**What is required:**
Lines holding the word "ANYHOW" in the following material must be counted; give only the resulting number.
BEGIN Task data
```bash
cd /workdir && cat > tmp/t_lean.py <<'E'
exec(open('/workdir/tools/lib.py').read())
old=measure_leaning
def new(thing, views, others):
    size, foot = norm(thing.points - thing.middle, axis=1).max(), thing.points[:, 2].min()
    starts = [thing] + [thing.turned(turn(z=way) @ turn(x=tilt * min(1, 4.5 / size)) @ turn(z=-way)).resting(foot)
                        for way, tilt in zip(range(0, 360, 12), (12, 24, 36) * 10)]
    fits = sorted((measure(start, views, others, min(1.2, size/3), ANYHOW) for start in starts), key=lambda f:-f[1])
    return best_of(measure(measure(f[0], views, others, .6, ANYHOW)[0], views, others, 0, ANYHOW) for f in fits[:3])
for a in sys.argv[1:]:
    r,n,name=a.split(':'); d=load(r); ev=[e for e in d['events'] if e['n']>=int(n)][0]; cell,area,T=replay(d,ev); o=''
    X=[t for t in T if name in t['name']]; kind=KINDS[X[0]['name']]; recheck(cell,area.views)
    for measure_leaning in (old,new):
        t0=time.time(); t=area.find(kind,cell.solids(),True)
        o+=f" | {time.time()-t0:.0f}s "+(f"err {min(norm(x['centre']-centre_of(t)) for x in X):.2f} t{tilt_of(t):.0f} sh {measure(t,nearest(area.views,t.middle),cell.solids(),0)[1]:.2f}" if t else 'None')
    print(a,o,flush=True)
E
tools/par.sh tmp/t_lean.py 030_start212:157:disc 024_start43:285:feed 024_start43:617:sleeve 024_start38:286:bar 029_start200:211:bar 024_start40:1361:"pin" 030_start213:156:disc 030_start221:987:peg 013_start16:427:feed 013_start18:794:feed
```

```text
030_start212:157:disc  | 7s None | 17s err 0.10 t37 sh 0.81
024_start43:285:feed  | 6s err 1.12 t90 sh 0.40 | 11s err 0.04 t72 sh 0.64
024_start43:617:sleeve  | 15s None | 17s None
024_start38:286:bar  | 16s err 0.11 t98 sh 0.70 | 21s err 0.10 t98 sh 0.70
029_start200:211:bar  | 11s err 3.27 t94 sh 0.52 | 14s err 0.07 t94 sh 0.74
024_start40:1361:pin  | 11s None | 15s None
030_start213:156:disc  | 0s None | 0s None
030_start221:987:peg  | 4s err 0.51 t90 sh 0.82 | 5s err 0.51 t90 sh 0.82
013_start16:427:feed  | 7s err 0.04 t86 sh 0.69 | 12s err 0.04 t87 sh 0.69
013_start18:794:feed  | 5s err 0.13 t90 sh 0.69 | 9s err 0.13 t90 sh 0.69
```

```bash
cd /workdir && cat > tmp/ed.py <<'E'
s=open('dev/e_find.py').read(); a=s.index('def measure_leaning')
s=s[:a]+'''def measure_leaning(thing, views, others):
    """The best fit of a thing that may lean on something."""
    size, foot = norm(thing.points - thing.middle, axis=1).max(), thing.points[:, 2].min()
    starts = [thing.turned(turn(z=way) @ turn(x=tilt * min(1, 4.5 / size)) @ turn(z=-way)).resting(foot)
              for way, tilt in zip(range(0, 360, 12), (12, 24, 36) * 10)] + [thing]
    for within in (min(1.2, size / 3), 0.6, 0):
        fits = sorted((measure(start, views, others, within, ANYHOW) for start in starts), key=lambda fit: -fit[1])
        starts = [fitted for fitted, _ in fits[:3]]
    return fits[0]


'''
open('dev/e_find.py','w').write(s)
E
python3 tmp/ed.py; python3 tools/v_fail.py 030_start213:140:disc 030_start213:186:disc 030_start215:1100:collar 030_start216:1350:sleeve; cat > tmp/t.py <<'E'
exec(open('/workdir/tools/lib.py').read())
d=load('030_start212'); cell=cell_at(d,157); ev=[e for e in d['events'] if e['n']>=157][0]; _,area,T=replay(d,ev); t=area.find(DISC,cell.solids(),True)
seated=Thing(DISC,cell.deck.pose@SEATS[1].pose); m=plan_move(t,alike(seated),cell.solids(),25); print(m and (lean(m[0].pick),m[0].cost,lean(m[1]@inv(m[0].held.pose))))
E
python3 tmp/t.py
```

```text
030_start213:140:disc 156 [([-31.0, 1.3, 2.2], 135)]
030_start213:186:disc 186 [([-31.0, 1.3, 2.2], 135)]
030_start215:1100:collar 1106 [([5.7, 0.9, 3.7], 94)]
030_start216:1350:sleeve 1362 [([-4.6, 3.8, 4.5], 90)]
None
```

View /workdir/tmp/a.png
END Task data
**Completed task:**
3